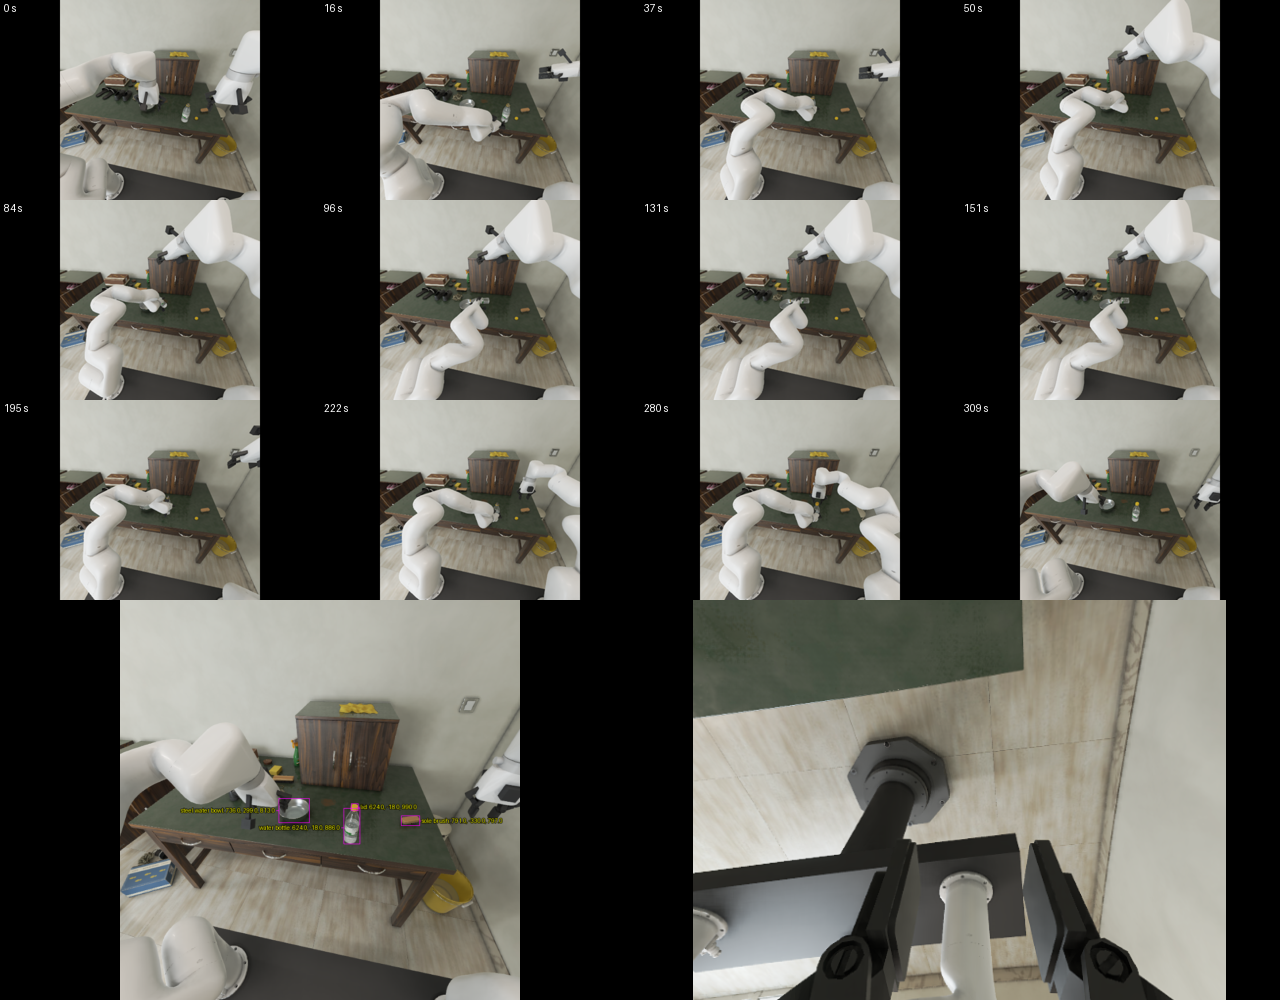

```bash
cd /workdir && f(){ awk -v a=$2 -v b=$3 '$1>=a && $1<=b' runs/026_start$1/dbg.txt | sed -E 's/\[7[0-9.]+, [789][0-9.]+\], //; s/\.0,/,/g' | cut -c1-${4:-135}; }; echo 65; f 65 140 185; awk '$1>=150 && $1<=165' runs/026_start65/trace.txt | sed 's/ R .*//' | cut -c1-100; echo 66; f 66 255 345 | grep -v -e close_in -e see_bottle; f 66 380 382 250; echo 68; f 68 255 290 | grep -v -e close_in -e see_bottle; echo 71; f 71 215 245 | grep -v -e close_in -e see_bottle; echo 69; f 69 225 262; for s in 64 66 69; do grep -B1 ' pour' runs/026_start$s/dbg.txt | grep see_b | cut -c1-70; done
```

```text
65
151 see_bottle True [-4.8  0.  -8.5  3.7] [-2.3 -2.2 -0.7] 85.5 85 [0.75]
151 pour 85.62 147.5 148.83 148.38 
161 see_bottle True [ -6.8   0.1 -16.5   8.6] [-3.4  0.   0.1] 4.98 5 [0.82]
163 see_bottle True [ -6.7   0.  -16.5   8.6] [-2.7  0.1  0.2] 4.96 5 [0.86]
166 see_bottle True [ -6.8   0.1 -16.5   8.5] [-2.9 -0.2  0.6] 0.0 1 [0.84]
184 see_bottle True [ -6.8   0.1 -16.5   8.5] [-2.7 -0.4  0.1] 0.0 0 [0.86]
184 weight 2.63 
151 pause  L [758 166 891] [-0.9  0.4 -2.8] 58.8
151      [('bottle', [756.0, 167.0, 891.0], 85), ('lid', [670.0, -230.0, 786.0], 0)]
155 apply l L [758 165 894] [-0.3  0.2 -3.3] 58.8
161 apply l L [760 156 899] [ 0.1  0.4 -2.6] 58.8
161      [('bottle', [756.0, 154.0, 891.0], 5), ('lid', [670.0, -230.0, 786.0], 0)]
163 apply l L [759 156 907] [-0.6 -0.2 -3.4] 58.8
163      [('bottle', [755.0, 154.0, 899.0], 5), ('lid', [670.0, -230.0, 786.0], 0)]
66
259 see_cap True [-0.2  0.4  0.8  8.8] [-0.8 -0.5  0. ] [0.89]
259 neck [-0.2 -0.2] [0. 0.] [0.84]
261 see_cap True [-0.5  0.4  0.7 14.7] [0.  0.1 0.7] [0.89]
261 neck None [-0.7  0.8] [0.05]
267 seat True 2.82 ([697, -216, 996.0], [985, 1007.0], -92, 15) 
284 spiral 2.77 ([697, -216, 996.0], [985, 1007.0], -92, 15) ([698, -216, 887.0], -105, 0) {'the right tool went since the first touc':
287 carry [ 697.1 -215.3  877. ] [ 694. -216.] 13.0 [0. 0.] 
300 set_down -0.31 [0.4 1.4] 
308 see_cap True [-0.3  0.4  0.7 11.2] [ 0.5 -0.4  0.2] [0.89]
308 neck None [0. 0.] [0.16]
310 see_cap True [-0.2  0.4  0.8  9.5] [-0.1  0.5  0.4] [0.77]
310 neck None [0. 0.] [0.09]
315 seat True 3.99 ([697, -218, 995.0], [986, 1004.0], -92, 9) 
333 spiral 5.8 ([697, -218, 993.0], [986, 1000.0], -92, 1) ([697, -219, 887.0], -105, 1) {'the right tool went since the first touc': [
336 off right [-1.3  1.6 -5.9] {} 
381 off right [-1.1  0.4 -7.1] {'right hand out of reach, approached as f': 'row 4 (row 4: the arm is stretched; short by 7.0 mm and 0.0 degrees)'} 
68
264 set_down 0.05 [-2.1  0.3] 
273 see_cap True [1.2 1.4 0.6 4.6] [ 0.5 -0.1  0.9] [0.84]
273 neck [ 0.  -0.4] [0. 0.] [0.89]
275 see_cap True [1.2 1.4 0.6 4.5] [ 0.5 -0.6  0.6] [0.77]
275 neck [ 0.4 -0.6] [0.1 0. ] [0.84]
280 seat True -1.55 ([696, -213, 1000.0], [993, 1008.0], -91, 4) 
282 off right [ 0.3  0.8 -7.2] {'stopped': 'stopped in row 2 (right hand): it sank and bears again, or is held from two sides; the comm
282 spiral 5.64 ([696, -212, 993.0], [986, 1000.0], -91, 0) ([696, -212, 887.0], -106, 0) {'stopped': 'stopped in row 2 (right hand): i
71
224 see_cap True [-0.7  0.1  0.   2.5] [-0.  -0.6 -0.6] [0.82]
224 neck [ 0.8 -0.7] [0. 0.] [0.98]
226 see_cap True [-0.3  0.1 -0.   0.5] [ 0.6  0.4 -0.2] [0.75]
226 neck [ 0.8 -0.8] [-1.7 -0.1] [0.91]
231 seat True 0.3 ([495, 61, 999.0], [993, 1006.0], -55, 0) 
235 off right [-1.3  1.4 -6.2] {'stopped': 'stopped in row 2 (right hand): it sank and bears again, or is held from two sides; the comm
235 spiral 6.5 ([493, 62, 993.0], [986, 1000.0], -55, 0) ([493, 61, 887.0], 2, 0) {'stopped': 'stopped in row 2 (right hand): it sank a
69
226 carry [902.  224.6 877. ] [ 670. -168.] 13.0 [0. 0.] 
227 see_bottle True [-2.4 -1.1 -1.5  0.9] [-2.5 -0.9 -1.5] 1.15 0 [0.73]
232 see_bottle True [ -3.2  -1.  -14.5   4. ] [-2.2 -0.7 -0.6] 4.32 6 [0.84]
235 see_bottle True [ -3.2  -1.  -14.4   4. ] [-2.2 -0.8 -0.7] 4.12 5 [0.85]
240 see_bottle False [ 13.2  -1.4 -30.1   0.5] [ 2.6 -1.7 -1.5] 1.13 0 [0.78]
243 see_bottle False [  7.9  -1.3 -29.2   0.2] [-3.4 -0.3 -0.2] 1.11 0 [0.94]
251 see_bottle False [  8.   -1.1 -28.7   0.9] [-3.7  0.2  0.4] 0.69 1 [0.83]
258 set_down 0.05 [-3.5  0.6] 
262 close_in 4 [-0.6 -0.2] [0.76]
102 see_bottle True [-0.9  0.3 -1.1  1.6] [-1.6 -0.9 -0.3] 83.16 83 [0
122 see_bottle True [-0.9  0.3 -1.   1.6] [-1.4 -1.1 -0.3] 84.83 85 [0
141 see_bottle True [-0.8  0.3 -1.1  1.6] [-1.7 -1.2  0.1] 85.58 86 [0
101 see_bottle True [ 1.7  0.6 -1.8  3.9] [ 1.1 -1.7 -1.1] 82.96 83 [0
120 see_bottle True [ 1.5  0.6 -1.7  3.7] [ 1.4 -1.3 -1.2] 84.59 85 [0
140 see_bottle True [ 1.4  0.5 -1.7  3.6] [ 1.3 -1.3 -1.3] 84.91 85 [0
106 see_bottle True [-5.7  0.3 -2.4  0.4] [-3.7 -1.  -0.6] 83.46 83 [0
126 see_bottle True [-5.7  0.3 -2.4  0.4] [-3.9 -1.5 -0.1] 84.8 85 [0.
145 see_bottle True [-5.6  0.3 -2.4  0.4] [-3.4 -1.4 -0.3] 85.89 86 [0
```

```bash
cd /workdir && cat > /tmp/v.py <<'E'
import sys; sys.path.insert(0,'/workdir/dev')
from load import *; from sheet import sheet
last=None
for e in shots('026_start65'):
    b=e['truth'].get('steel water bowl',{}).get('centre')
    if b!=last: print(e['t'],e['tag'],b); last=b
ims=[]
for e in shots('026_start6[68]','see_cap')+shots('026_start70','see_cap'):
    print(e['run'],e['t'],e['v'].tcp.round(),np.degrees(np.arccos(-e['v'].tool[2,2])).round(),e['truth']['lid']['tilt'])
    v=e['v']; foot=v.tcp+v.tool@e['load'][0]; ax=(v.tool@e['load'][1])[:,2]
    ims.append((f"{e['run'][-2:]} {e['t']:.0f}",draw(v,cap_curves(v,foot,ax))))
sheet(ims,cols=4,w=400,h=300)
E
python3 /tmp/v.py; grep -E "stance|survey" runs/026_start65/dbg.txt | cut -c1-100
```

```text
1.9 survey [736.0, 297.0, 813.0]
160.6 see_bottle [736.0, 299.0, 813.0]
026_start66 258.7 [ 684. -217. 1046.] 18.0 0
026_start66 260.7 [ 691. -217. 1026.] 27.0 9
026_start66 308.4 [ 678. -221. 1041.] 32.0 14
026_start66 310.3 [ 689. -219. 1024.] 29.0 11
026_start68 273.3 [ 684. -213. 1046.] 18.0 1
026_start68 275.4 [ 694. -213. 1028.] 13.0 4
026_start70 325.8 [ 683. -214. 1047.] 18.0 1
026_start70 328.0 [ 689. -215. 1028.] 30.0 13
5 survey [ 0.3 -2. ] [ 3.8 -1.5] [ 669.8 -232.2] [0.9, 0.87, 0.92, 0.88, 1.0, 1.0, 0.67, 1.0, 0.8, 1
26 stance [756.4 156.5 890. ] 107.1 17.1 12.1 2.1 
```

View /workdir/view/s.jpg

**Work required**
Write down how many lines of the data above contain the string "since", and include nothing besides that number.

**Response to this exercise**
2